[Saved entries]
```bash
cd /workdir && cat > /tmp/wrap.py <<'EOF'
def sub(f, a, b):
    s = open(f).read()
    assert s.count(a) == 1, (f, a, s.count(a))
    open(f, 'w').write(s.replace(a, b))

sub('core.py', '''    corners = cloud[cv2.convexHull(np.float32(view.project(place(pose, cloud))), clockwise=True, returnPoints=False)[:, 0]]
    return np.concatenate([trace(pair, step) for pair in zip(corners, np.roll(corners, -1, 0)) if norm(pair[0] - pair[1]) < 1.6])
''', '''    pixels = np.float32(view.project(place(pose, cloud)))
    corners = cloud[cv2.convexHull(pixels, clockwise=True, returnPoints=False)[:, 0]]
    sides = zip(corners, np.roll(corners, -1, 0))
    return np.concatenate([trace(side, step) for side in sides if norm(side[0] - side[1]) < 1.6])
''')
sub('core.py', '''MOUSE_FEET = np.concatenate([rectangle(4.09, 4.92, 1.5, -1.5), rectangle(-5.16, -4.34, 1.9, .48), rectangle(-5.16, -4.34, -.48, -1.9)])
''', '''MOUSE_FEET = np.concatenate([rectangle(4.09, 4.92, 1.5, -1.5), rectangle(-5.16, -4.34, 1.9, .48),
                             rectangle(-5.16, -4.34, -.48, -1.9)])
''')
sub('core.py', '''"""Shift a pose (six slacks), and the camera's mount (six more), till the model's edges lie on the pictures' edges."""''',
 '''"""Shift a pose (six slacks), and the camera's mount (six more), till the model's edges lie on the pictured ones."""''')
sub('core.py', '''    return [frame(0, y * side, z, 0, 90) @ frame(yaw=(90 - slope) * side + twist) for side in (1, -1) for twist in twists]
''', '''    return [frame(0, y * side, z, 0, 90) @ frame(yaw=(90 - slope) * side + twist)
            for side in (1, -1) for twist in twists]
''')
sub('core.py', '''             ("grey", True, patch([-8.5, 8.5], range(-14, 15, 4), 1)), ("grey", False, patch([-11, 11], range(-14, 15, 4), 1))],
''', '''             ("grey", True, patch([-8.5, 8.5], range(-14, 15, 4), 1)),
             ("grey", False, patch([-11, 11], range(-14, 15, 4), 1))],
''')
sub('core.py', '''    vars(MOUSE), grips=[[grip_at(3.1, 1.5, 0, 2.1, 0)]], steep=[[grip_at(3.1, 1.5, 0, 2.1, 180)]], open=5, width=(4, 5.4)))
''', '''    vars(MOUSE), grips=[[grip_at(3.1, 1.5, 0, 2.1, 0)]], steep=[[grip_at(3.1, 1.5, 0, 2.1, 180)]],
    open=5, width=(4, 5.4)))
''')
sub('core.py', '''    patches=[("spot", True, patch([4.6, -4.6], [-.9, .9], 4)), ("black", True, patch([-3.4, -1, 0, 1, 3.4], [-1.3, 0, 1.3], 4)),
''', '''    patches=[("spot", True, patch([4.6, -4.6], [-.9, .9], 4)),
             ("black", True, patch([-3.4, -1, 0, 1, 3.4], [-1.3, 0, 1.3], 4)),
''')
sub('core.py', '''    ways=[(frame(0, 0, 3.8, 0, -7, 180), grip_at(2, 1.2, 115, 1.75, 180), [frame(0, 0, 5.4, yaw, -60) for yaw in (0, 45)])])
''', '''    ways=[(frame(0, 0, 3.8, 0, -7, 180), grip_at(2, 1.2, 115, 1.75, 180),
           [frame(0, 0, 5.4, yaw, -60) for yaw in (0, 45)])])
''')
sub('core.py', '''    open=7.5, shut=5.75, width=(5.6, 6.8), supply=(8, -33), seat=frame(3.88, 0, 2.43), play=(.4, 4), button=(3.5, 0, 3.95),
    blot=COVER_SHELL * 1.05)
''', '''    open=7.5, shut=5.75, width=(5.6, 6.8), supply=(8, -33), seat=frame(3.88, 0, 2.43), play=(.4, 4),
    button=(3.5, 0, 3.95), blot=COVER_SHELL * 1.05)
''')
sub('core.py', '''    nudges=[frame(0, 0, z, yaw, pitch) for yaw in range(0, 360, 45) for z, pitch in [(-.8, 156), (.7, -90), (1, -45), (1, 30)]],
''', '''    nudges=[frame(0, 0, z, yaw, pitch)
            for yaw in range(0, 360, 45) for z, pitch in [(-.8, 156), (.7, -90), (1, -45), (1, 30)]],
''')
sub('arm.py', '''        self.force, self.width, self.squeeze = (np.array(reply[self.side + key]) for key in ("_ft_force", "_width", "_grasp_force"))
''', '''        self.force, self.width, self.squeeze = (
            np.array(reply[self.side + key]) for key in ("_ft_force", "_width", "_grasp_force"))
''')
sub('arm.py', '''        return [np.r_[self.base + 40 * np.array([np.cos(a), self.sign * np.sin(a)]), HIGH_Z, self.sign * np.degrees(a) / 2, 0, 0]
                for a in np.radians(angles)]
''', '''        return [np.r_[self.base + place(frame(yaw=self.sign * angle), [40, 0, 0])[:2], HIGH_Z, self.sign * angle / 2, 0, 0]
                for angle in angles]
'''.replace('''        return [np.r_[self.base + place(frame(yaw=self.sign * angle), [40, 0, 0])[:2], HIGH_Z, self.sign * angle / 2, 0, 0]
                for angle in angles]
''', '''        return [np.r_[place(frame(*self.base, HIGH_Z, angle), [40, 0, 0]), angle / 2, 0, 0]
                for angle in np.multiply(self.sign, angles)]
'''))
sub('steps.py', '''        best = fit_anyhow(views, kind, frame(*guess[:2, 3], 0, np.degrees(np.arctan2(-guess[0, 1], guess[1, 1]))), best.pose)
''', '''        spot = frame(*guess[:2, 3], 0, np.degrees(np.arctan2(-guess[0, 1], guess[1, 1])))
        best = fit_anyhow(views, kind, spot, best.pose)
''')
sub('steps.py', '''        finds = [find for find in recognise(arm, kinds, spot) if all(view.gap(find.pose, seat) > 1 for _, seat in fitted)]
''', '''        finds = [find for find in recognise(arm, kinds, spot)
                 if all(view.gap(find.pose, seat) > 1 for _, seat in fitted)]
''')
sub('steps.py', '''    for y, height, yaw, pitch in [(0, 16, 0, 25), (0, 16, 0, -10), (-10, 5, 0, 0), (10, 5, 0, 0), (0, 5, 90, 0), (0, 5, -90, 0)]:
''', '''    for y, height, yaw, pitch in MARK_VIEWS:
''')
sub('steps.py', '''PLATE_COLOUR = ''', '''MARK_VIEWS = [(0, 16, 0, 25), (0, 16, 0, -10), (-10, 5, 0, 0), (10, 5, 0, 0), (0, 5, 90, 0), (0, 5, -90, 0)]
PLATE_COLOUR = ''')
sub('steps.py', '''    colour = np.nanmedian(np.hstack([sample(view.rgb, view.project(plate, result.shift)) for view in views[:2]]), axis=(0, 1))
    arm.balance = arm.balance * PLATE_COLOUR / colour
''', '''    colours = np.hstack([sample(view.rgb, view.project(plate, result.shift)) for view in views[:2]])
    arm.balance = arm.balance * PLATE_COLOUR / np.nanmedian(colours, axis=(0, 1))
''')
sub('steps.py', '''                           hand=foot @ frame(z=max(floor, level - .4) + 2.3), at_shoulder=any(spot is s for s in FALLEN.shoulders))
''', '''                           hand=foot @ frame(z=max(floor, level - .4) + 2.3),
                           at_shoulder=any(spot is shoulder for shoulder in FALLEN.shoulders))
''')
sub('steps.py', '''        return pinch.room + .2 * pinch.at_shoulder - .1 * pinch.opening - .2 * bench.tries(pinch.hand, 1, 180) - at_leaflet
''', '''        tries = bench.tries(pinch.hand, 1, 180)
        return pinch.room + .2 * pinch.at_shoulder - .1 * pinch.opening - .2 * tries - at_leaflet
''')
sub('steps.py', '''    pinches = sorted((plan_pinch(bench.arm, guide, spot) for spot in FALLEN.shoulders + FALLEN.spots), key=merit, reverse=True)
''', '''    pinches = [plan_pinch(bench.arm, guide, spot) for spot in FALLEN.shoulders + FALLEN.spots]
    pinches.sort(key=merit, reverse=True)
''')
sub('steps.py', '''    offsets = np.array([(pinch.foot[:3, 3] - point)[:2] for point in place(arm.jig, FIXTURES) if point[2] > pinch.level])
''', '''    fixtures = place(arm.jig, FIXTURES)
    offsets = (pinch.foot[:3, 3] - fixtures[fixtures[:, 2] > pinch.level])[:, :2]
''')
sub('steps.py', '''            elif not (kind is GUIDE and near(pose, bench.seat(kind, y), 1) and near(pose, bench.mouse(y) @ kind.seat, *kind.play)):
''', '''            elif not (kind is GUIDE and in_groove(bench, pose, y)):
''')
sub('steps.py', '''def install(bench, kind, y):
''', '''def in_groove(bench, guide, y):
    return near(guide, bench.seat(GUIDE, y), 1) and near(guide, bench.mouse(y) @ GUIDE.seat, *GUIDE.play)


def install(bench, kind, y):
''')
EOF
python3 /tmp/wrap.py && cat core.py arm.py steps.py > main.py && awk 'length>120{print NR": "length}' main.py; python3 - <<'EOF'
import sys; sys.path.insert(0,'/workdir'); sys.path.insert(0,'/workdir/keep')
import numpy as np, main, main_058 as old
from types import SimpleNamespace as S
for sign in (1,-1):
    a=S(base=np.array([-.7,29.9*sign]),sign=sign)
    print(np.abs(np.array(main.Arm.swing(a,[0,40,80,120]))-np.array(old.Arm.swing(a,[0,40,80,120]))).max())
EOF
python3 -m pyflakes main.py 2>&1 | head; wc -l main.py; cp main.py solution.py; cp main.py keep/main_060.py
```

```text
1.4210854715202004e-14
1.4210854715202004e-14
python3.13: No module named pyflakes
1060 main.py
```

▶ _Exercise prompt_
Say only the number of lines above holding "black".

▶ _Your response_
2